O novo relatório do FMI se concentra nas perspectivas econômicas para as Américas e analisa em especial a vulnerabilidade da América Latina a uma queda nos preços das commodities e quais políticas poderiam mitigar esses efeitos.

Nesse contexto, o FMI afirma que, no caso de um agravamento da crise mundial, a política monetária deve ser a "primeira linha de defesa" em países da América do Sul que são exportadores de matérias-primas e estão integrados aos mercados financeiros globais (caso do Brasil), mas adverte que a política fiscal não pode ser deixada de lado.

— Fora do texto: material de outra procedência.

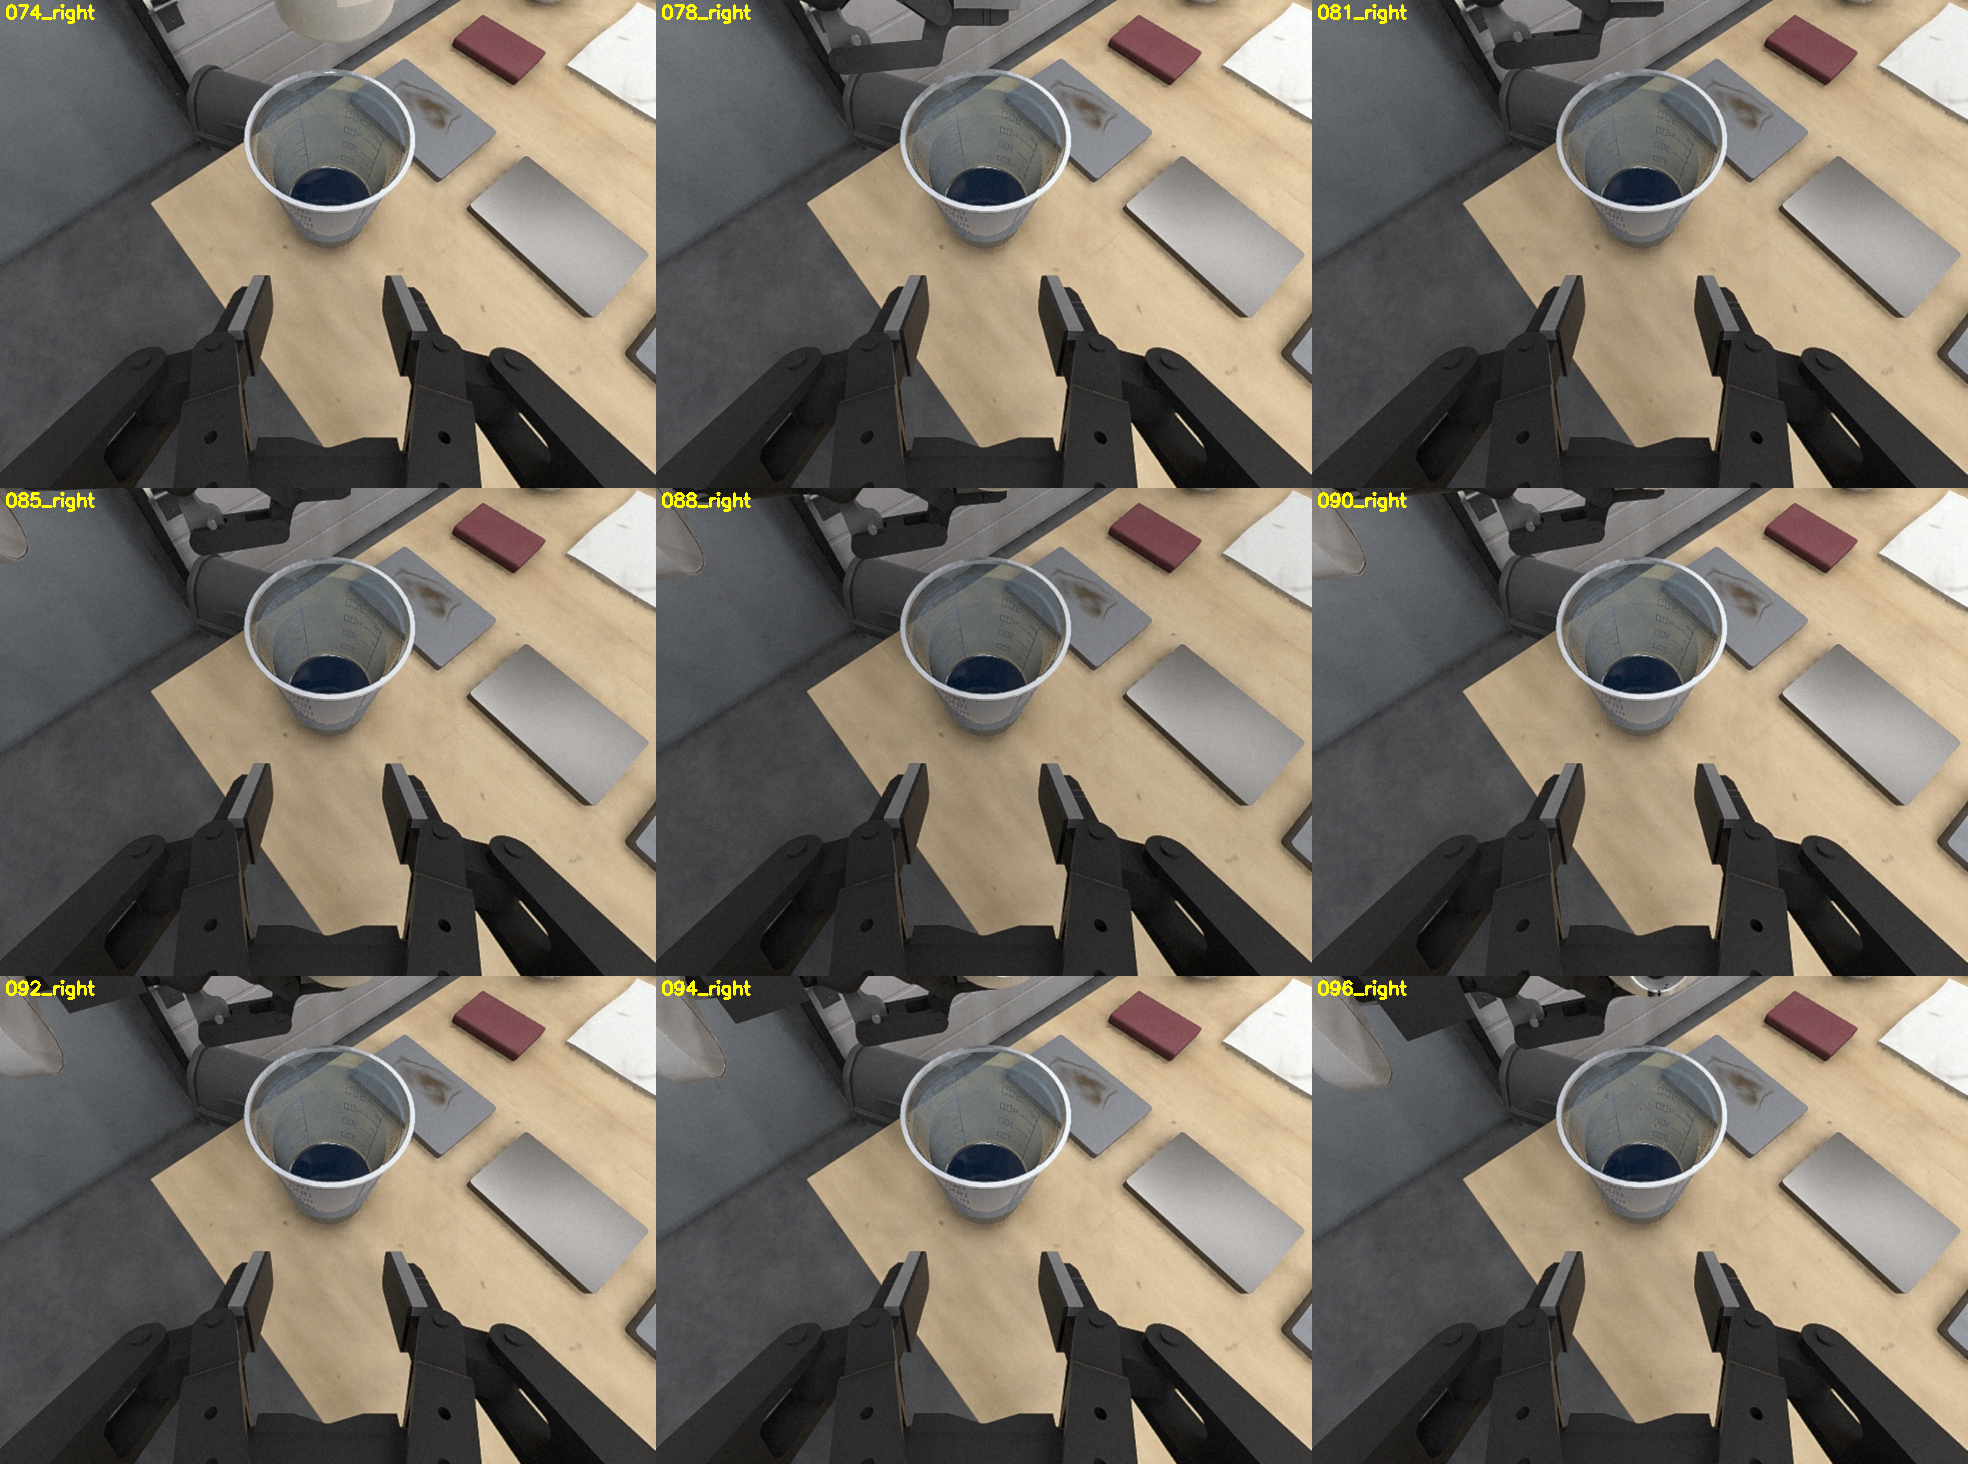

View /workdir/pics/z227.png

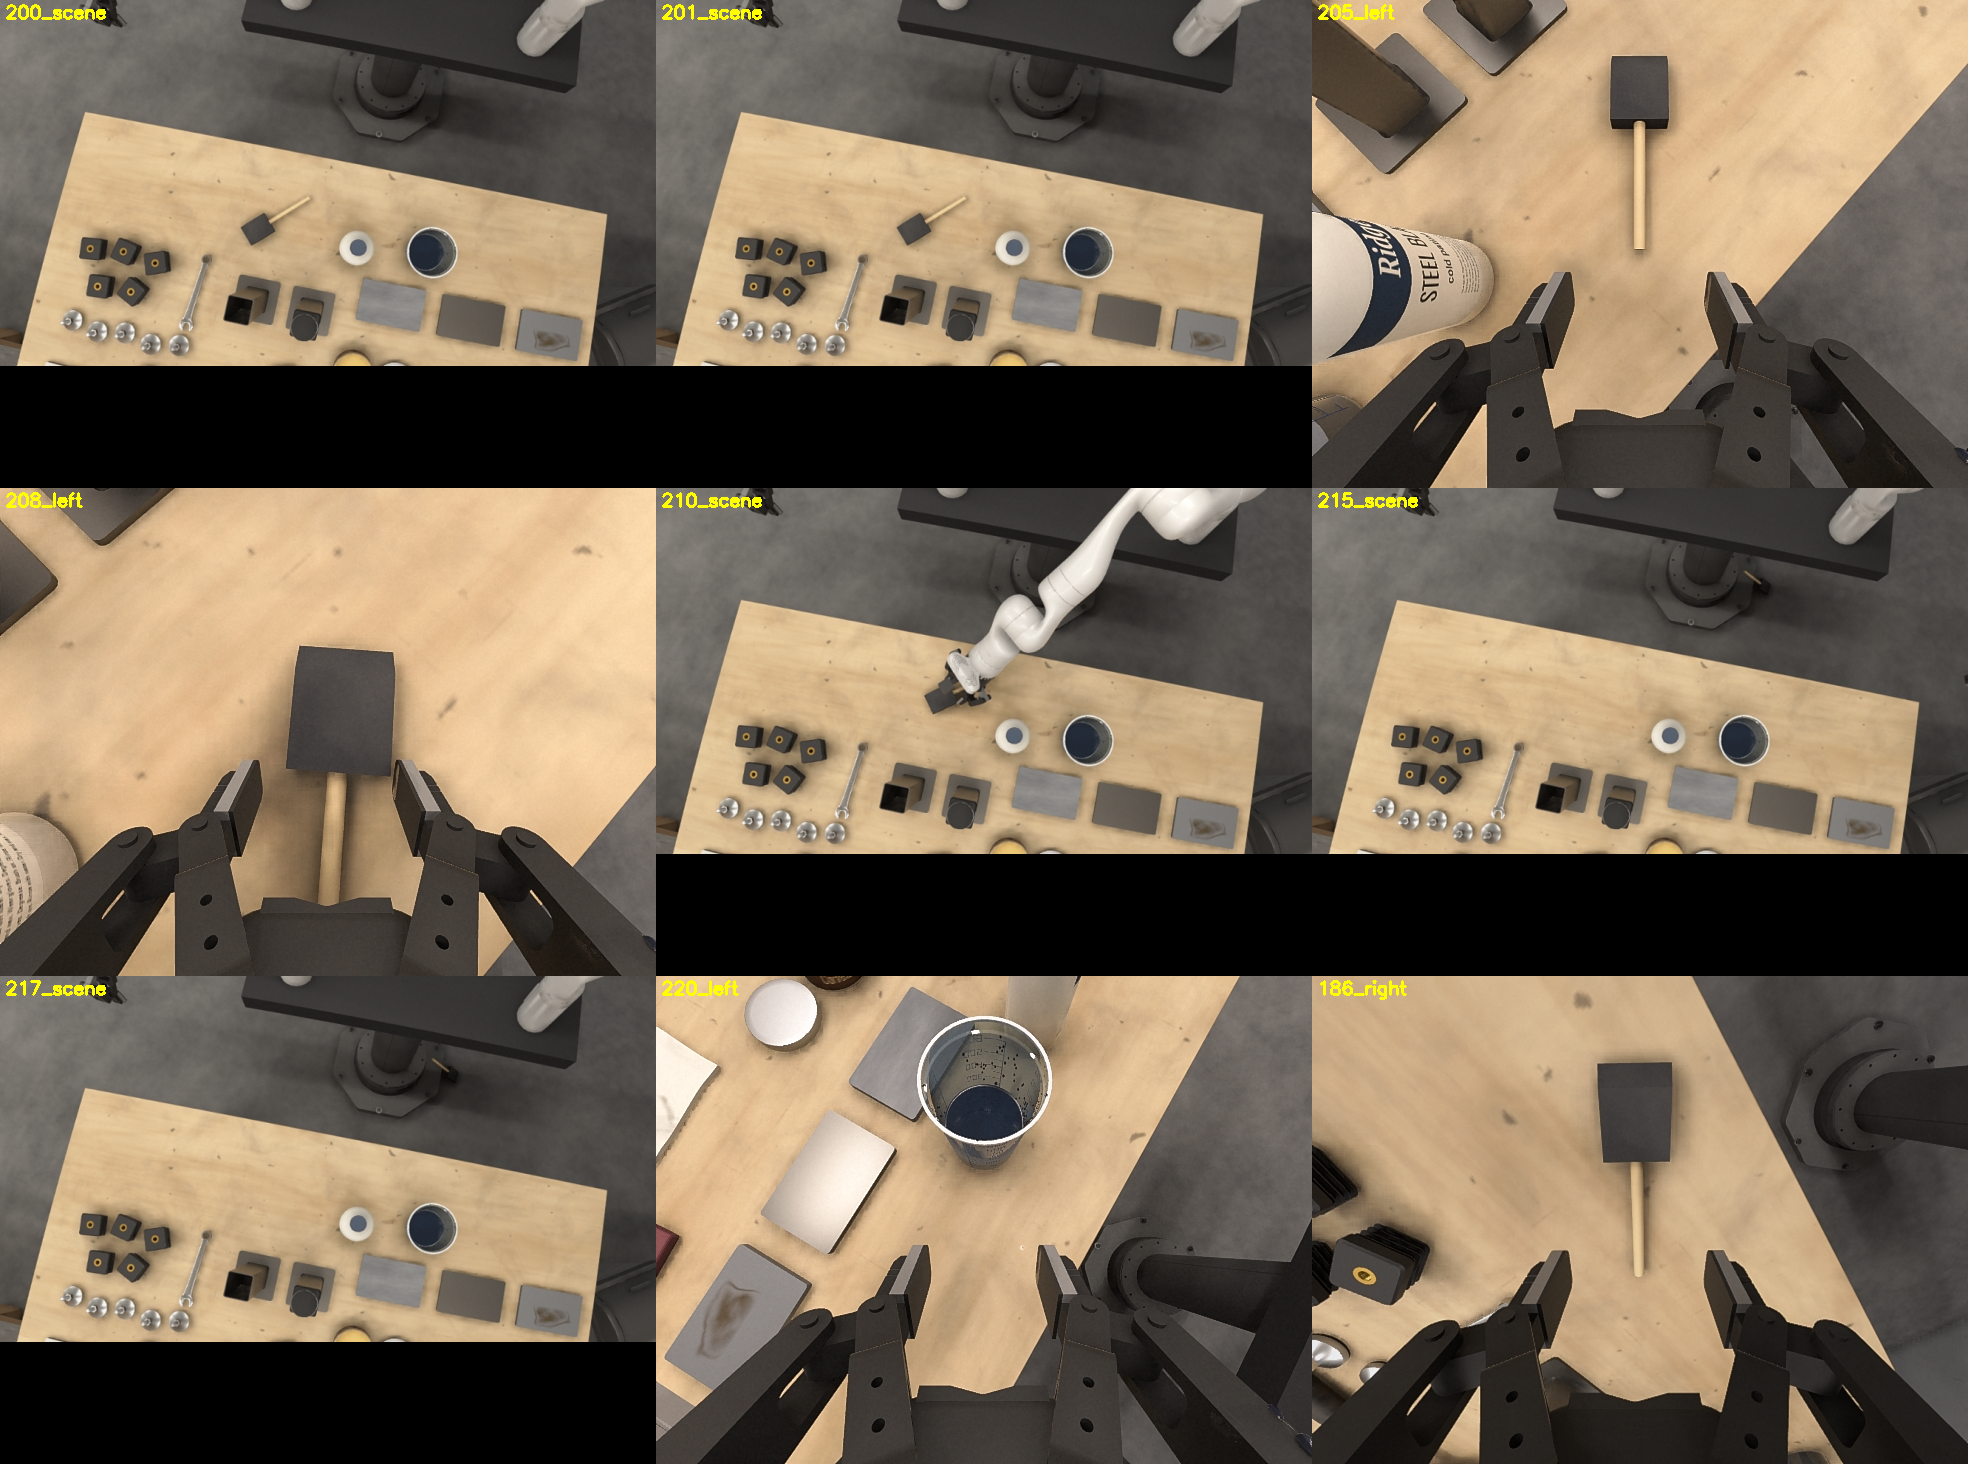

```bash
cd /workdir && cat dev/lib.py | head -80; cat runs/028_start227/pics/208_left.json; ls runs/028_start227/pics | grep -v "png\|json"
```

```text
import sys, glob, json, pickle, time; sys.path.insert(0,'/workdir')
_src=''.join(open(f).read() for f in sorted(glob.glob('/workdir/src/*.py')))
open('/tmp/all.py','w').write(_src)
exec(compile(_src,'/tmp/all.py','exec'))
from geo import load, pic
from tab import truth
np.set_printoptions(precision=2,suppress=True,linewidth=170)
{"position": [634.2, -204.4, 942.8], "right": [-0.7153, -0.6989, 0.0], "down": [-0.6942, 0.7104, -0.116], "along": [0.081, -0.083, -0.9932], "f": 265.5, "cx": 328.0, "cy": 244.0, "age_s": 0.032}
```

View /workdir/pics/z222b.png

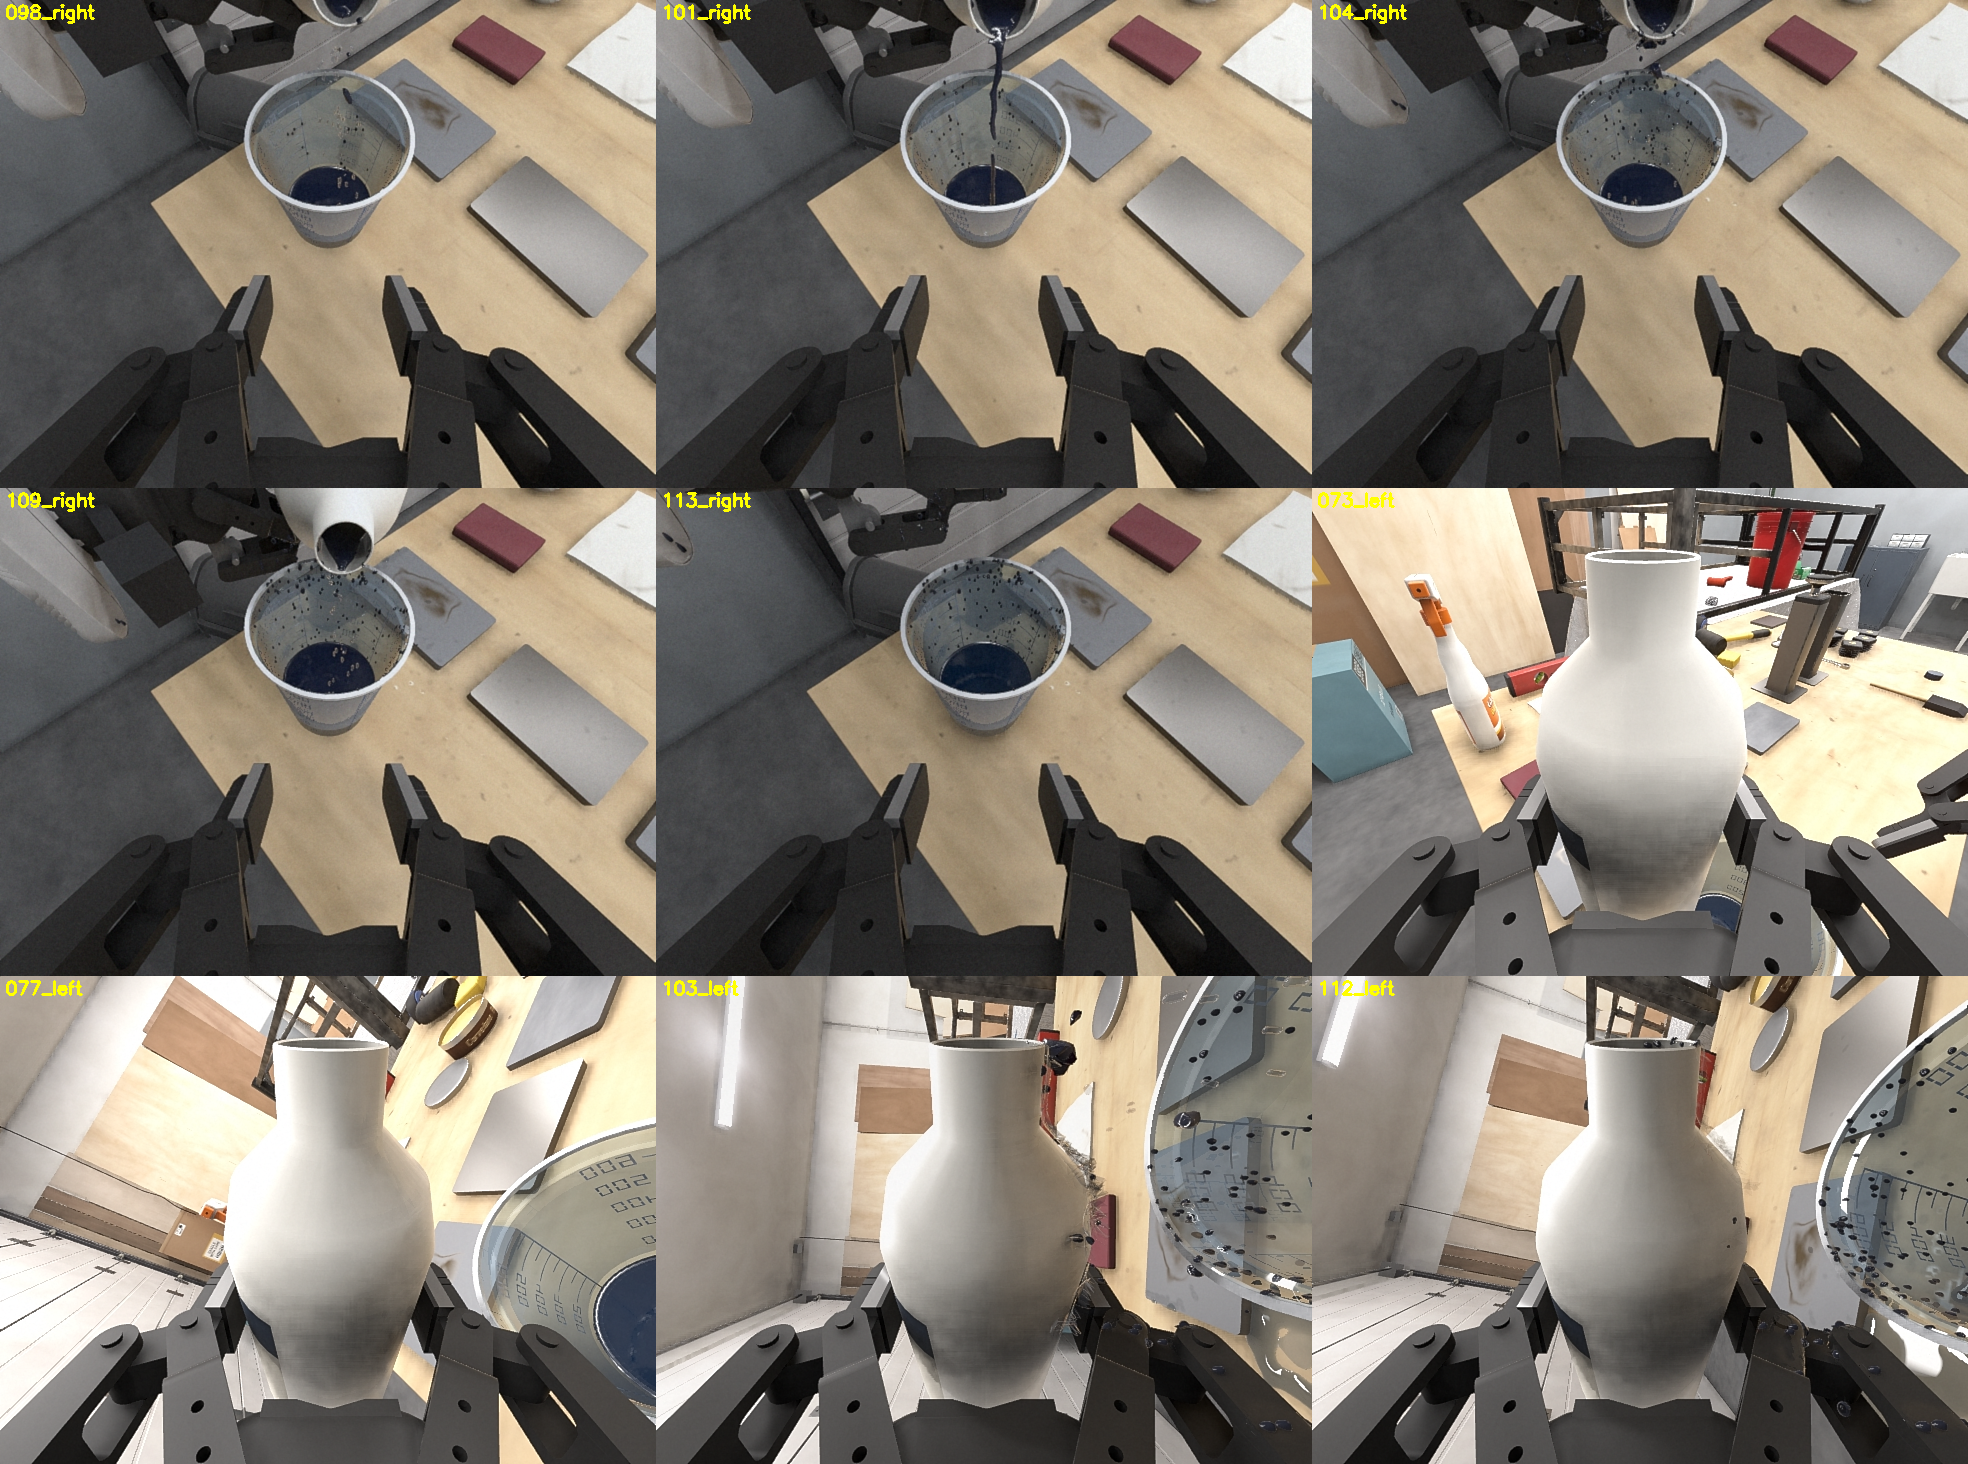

"A política fiscal deve continuar seu processo de consolidação, tanto para evitar danos à credibilidade fiscal quanto para recompor as margens de manobra no caso de os riscos de uma nova recessão global se materializarem", diz o Fundo.

O FMI recomenda a manutenção de uma política fiscal com foco na redução gradual da dívida pública, mas que evite tanto prejudicar o crescimento quanto elevar os gastos correntes.

"Os esforços de consolidação fiscal devem evitar impor uma carga excessiva sobre os gastos em infraestrutura (necessários para respaldar o crescimento no médio prazo), e é preciso resistir às pressões para aumentar os gastos correntes", diz o relatório.

Riscos

Como já havia alertado em seu panorama sobre a economia global, lançado no mês passado durante reunião anual conjunta com o Banco Mundial, em Washington, o FMI volta a afirmar que a atual desaceleração da economia mundial, pressionada pelo crescimento menor nos países avançados, tem um impacto negativo nos mercados financeiros mundiais.

No caso dos preços das commodities, o patamar ainda permanece elevado, apesar de quedas recentes, o que continua a beneficiar a América Latina, mas a situação pode mudar.

O Fundo adverte que os riscos permanecem altos e que uma eventual deterioração no cenário externo debilitaria ainda mais a já escassa confiança dos mercados, contagiando os emergentes.

"Uma forte desaceleração na Ásia – provocada, por exemplo, por uma recessão nas economias avançadas – poderia afetar ainda mais os preços das commodities, o que teria efeitos negativos nos países exportadores de matérias-primas da América Latina", diz o relatório.

Em um cenário oposto, no caso de as incertezas em torno do crescimento mundial e os problemas nos países europeus serem dissipados rapidamente, o risco é de superaquecimento.

"(Esse cenário) poderia estabilizar os mercados financeiros e reduzir a aversão ao risco, o que provocaria um maior fluxo de capitais e aumentaria o risco de superaquecimento nos mercados emergentes", diz o documento.